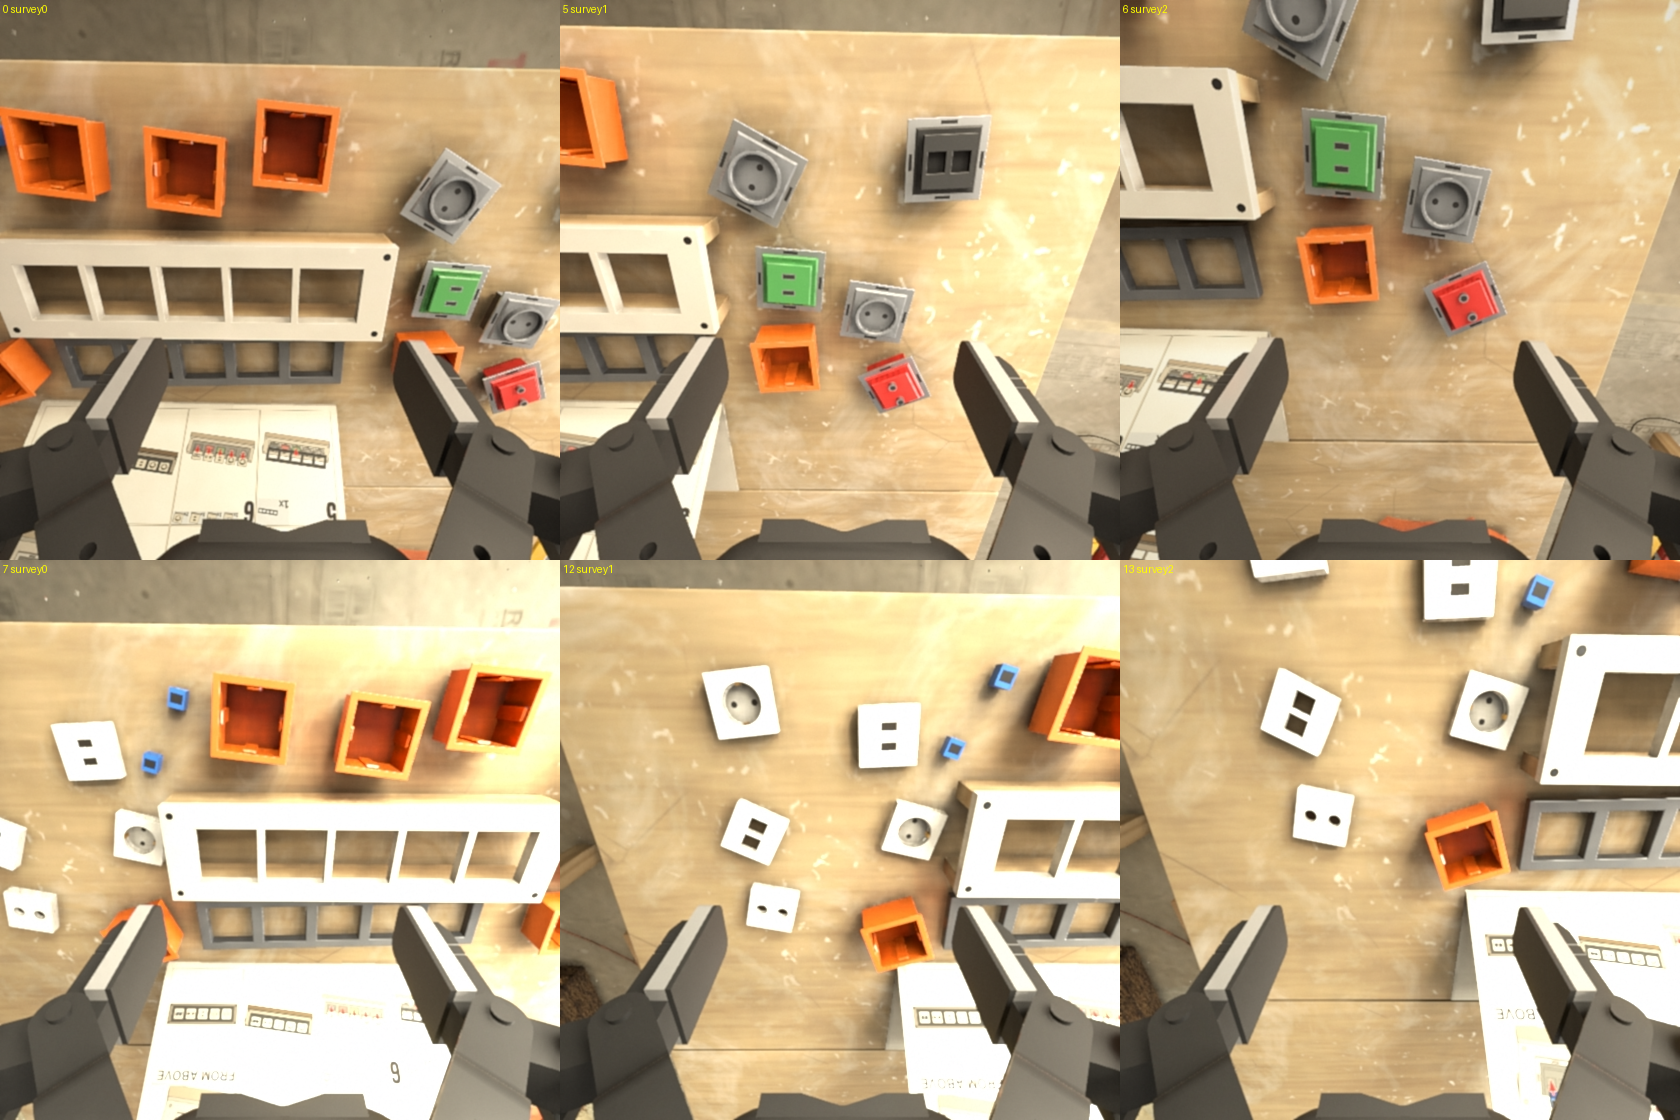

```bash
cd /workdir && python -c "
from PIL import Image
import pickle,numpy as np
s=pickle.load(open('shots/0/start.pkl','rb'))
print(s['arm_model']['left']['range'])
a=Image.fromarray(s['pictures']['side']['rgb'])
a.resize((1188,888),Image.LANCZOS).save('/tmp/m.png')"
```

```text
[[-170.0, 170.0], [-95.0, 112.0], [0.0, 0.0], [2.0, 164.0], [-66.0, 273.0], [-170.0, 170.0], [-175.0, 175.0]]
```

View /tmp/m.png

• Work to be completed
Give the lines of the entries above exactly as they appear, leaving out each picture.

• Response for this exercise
```bash
cd /workdir && python -c "
from PIL import Image
import pickle,numpy as np
s=pickle.load(open('shots/0/start.pkl','rb'))
print(s['arm_model']['left']['range'])
a=Image.fromarray(s['pictures']['side']['rgb'])
a.resize((1188,888),Image.LANCZOS).save('/tmp/m.png')"
```

```text
[[-170.0, 170.0], [-95.0, 112.0], [0.0, 0.0], [2.0, 164.0], [-66.0, 273.0], [-170.0, 170.0], [-175.0, 175.0]]
```

View /tmp/m.png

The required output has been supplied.